The most important backdraw (regarding the protocol specification) is, that all Components have to iterate through all frames instead of looking at the first frame only.

I don't quite understand what you want to say with that, please elaborate on it

BenediktBurger commented 1 year ago

The most important backdraw (regarding the protocol specification) is, that all Components have to iterate through all frames instead of looking at the first frame only.

If we allow more than one frame with commands, then all Components have to iterate through all frames, i.e. they have to implement a loop. If we allow just a single frame with commands, the Components do not have to implement that loop.

An alternative could be, that our "message type" indicator can contain "single json" (obligatory to implement for LECO compliance), "multi json" (more than one json frame), and possibly binary or user defined types.

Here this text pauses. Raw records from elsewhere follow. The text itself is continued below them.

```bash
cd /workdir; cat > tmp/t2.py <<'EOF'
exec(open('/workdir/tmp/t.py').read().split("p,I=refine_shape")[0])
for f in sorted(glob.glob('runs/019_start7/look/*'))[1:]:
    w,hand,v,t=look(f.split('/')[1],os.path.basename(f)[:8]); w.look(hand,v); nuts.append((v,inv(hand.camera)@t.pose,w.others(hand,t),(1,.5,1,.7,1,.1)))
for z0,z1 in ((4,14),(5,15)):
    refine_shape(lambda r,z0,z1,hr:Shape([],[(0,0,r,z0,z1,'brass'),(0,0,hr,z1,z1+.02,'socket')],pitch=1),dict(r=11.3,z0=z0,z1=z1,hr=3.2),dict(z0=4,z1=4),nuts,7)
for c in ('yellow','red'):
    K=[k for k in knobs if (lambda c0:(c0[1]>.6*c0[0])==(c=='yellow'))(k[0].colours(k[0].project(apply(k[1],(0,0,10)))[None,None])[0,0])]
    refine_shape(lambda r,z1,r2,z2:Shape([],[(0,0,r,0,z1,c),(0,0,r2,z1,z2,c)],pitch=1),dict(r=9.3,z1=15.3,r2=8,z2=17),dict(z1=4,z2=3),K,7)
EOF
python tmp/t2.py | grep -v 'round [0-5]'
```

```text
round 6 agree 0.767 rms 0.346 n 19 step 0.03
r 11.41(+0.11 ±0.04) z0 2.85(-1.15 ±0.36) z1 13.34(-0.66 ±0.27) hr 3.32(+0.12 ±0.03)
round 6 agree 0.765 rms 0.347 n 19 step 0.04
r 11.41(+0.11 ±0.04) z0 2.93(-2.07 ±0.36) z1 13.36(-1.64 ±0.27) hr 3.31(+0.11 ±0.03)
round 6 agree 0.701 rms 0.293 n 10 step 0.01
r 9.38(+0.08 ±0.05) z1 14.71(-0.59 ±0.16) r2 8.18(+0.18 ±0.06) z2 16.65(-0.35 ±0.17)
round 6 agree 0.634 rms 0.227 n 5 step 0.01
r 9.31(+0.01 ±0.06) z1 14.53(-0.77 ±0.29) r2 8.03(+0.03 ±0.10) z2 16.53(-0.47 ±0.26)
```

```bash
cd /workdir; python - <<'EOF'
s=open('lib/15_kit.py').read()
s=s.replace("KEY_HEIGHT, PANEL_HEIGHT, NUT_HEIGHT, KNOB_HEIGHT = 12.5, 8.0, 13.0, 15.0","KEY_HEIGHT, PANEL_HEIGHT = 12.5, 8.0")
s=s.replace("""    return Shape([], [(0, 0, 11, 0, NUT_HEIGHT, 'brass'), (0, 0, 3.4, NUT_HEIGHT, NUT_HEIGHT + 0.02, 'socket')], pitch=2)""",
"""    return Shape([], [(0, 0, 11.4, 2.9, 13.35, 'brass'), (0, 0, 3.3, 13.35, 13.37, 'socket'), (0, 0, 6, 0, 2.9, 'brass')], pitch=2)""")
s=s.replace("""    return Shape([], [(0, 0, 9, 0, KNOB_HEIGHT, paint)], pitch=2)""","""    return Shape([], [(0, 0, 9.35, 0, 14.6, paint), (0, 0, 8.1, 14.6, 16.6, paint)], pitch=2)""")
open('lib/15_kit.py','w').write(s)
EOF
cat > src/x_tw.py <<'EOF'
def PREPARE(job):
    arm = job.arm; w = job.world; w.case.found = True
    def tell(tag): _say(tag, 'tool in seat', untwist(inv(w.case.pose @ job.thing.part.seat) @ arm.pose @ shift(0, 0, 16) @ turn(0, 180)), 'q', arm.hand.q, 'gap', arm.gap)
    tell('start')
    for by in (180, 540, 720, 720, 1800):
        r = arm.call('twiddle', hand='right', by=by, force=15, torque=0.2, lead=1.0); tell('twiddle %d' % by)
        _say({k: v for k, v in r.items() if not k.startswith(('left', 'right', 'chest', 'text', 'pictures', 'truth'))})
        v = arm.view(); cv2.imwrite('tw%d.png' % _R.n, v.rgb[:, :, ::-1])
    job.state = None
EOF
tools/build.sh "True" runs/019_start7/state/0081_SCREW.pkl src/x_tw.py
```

bilderbuchi commented 1 year ago

If we allow just a single frame with commands, the Components do not have to implement that loop.

In the spirit of limiting complexity, and avoiding getting bogged down to much with things to decide/flesh out, may I suggest that we err on the side of strictness/fewest features first. This is easier to extend later (e.g. in a v2 of LECO), compared to adding restrictions afterwards. Then, when the protocol has seen some use and we collected experience, we are in a better place to judge the trade-offs for the more flexible variants.

I.e., here maybe just allow single frames for now, and relax that later when we know more.

BenediktBurger commented 1 year ago

I agree with @bilderbuchi .

So we merge?

bklebel commented 1 year ago

With #55 resolved, I would agree with @bmoneke, we can merge this.